Solche Ausnahmezustände kennen Brigitte und Andreas Kühberger nur zu gut. „Wir könnten damit Bücher füllen“, sagt Papa Andreas. Sechs Kinder im Alter zwischen zwei und zwölf Jahren haben der Landwirt und Bürgermeister von Mautern im Liesingtal und seine Frau. „Eine unserer Töchter war oft so zornig, dass sie mit ihrem Kopf bewusst auf eine Steinplatte geschlagen hat. Da haben wir natürlich sofort eingegriffen“, erzählt Mama Brigitte, die auch schon feststellt, dass der zweijährige Alexander langsam in die Trotzphase hineinrutscht. „Bei den ersten beiden Kindern waren wir oft nervös, weil wir einfach noch nicht wussten, wie wir auf das Schreien und Toben reagieren sollten. Bei den anderen vier Kindern waren wir schon viel gelassener, haben uns selbst nicht mehr so einen Druck gemacht“, plaudern die Eltern aus der Schule.

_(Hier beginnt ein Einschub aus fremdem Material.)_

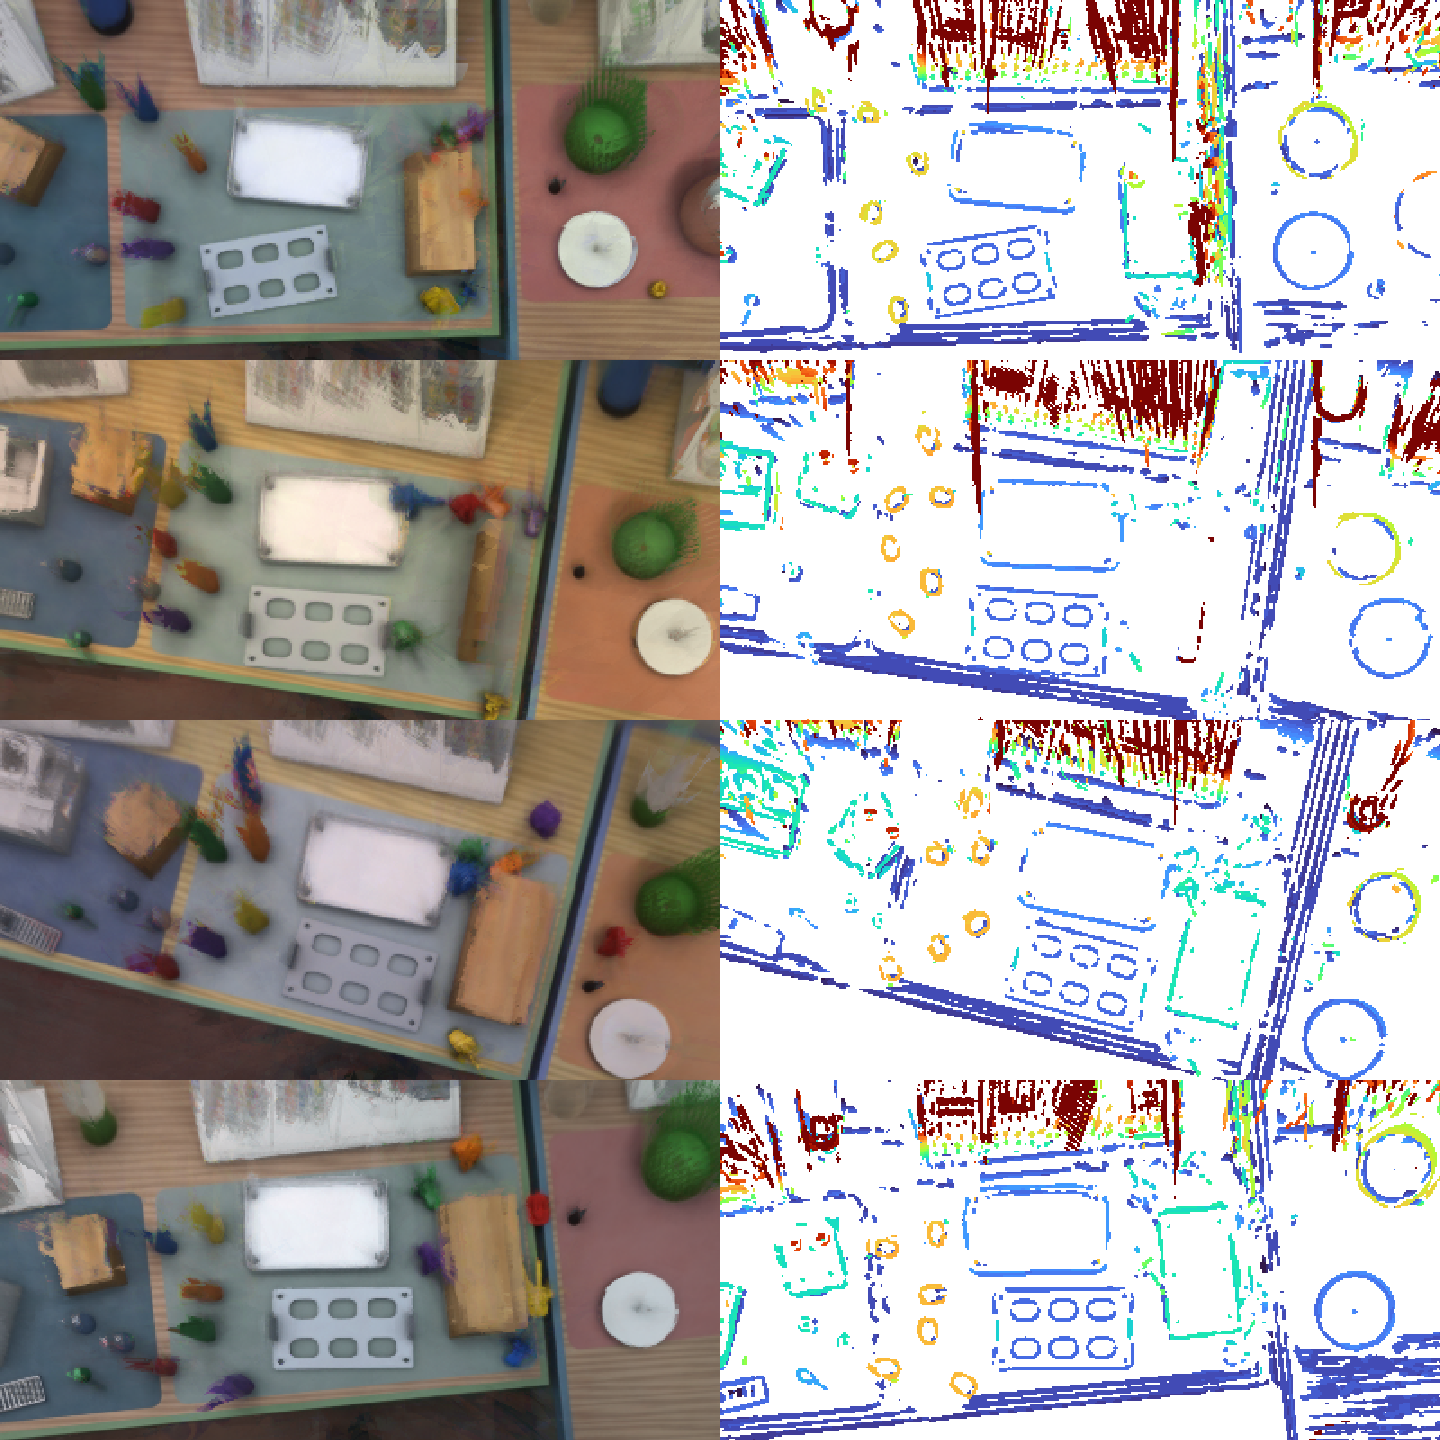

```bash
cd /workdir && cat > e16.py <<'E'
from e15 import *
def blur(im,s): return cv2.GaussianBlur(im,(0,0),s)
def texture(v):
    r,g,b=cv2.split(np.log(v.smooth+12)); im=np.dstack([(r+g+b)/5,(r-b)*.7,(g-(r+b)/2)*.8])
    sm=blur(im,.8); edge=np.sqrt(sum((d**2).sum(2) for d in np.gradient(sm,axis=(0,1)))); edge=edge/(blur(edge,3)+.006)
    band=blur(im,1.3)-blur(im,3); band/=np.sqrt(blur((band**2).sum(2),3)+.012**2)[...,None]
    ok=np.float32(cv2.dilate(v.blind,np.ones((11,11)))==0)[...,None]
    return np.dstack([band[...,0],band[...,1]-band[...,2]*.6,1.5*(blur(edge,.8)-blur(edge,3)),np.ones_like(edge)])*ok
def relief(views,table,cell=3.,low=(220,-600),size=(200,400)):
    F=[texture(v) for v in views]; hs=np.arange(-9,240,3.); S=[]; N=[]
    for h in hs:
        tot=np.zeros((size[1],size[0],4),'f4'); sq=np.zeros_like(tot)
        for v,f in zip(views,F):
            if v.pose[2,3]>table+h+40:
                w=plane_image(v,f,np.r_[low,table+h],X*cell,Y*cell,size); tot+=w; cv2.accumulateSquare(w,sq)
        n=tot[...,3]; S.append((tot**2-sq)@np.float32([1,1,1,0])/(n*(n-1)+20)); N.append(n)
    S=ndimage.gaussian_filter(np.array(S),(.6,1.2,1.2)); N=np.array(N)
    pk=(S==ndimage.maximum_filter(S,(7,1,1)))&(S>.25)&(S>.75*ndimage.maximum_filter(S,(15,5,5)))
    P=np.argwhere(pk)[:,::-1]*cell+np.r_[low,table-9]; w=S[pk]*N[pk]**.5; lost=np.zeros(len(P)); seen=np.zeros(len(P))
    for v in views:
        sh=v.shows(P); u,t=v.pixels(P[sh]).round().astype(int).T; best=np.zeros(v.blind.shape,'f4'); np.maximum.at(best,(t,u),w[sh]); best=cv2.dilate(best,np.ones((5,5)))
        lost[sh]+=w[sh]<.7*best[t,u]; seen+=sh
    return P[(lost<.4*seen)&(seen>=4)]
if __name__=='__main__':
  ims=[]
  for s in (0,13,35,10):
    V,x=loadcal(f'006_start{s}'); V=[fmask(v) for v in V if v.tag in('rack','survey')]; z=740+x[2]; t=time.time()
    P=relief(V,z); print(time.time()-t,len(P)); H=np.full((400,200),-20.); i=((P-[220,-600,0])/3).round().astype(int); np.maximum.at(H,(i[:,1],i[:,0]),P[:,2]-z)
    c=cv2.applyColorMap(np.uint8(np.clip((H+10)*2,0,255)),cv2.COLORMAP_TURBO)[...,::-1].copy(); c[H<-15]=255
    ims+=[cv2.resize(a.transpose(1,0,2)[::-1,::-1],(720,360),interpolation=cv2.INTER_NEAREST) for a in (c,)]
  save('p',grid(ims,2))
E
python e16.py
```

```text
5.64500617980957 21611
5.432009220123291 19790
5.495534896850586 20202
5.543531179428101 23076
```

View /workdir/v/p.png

Wobei es an peinlichen Situationen nicht mangelte. „Wir hatten in einem Gasthaus ein Familienessen, eine unserer Töchter wollte die Suppe nicht und hat eine halbe Stunde gebrüllt. Wir haben sie gelassen, weil zureden oder schimpfen nichts genutzt hätte. Wir haben aber auch beide immer klargemacht, warum wir etwas nicht erlaubt haben“, sagt Andreas Kühberger.

Die richtige Reaktion

Auch Kostial ist überzeugt, dass das die richtige Reaktion ist, und er rät, Trotzreaktionen nicht nachzugeben. „Zu hundert Prozent wird es nicht gelingen, aber wenn man beispielsweise acht Mal standhaft war und dem Kind zum Beispiel den Lutscher an der Kasse nicht gekauft hat, dann sollte man es auch beim neunten Mal nicht tun, wenn das Kind nervt und schreit. Tut man es doch, weiß das Kind, aha, durchhalten zahlt sich aus. Was ja grundsätzlich nicht falsch, aber in solchen Situation eben kontraproduktiv ist, denn so verstärkt man die Trotzphase, weil das Kind erreicht hat, was es wollte“, führt der Kinderpsychiater aus.  „Eltern sind nicht für die Trotzphase ihrer Kinder verantwortlich. Schuld zu suchen, ist der falsche Weg. Je ruhiger man selbst bleibt, desto besser ist es. Wichtig ist, dass sich die Eltern einig sind im Umgang mit dem brüllenden Kind. „Es ist ein Lernprozess, für Eltern und Kinder“, so Kostial.